Chineme’s death has now thrown the searchlight on not just the state of medical facilities and personnel in Nigerian professional football, but also on how very little attention is being paid to the details of organizing matches and how the organizing body does not take full responsibility when failures do occur. What has happened now is that the LMC has been jolted by the shocking video of the incident in Nassarawa, through the intervention of the new Sports Minister, and has started to castigate and punish everyone around it, but itself! The LMC is always willing to take full credit for its good works, but now seems to want to distance itself from a failure that has led to the death of a player. The LMC has sent condolence messages to the family of the deceased. They have sanctioned the club and the match official they appointed to handle the match. They have imposed a heavy fine on the club. Yet, one week after the death of the player, they are still setting up a committee to investigate what happened. The most important aspects of all this are the player (what happens to the player’s family), such should never happen again, and what the LMC itself now does itself.

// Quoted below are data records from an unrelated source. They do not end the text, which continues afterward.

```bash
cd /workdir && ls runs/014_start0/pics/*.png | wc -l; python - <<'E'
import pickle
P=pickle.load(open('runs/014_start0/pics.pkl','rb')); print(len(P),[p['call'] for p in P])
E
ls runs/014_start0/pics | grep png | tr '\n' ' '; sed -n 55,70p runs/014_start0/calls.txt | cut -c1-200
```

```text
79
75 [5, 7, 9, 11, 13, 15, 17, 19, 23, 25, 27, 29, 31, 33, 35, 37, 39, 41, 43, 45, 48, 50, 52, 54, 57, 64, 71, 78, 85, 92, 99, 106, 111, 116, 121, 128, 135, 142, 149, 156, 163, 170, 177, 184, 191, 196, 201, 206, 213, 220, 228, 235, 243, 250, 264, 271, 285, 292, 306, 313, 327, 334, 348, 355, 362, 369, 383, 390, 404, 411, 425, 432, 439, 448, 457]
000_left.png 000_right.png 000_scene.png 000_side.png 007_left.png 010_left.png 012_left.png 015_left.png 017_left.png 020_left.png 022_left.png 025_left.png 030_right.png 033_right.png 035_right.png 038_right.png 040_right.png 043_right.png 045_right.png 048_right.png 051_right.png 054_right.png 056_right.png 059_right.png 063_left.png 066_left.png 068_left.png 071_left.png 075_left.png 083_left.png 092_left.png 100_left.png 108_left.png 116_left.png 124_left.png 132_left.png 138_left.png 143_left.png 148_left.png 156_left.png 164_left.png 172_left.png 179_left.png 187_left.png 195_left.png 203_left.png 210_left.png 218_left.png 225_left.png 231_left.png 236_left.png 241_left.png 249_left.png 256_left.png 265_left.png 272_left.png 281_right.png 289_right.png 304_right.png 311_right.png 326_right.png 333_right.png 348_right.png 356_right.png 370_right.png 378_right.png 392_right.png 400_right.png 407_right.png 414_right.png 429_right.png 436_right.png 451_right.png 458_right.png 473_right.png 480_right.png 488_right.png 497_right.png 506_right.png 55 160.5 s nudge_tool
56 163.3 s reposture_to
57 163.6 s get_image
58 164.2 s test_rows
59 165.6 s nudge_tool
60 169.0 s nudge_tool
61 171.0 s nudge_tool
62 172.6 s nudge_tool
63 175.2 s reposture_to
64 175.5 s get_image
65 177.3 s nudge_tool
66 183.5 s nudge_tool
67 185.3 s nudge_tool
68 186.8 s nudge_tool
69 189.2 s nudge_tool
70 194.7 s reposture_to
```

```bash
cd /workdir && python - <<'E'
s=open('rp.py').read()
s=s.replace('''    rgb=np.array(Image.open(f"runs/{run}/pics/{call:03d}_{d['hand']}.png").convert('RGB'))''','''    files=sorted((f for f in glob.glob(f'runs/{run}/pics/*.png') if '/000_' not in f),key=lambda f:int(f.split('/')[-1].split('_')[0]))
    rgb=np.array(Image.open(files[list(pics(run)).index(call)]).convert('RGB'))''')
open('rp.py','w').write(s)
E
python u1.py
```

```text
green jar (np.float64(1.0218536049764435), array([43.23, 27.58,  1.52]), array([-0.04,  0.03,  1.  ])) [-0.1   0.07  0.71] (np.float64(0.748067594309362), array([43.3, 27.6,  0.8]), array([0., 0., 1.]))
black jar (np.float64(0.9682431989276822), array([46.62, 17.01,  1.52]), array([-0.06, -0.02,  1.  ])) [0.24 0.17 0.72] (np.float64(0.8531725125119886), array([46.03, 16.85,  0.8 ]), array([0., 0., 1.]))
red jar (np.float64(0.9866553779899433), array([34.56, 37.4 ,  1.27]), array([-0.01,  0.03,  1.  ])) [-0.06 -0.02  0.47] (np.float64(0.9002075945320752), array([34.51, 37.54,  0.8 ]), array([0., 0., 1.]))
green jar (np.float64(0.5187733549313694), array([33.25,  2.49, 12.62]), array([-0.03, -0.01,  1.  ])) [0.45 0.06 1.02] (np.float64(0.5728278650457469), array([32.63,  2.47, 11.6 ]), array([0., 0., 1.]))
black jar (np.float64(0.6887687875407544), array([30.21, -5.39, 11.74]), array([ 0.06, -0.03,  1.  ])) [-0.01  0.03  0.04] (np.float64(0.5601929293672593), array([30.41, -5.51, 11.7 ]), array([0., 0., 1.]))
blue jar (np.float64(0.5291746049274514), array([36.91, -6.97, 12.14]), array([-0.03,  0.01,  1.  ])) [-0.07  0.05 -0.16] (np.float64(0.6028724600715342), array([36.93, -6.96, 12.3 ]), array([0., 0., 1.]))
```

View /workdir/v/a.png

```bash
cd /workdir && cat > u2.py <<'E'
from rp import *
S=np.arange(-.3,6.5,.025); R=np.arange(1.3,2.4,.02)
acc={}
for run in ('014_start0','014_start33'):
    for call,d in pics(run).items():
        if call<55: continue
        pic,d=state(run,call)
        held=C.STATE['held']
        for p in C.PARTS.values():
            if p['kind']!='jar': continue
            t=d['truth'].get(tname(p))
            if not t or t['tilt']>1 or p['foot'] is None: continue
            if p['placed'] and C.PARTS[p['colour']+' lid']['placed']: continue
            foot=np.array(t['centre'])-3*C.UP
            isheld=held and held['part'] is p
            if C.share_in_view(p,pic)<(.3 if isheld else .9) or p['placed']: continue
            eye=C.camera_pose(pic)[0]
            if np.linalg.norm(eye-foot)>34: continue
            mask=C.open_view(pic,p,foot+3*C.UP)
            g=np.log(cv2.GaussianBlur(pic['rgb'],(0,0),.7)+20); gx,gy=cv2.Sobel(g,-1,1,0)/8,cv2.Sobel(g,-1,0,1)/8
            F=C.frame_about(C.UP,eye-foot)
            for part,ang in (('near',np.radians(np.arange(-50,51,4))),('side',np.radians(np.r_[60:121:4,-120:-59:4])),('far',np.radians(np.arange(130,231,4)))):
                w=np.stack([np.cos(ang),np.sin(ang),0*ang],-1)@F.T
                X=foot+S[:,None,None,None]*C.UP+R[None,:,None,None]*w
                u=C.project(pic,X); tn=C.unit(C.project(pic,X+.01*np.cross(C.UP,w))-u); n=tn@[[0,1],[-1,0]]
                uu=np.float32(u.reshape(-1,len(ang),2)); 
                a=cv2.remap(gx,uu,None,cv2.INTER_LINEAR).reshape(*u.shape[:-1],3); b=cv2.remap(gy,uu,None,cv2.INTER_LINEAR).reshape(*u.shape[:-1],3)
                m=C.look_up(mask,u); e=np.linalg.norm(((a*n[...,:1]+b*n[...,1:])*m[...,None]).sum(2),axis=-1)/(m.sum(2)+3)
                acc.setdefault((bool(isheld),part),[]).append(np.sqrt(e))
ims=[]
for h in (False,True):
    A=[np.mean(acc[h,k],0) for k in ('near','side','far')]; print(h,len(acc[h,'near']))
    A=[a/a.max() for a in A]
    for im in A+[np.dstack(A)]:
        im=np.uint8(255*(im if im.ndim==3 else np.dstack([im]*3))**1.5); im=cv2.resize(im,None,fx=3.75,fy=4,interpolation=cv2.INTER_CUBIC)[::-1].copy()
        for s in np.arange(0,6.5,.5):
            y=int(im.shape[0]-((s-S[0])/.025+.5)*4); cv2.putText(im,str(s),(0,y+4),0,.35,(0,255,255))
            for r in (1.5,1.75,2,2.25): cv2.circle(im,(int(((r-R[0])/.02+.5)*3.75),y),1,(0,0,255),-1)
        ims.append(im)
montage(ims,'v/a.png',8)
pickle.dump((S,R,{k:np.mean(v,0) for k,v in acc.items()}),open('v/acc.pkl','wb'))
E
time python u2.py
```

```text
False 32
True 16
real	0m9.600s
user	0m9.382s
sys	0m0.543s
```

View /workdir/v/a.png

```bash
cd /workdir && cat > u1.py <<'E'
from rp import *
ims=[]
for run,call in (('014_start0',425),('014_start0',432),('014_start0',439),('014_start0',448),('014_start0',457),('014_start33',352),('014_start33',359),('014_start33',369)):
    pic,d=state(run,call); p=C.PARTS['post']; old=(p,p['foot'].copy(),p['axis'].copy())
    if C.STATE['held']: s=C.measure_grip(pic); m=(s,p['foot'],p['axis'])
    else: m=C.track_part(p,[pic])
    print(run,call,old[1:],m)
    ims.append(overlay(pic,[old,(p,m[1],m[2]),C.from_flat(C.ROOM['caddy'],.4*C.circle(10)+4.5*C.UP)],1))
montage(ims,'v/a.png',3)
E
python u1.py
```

It must demonstrate capacity and competence to handle the multiple and daunting tasks of running the professional league beyond marketing the game and raising funds. Otherwise, its role in running football in Nigeria must be revisited and re-examined. Nigerians are watching very closely how this incident will finally pan out. Will another player simply die on the field and Nigerian domestic football will simply shrug it off and go on unperturbed? This may be one death too many, even for the League Management Company, LMC.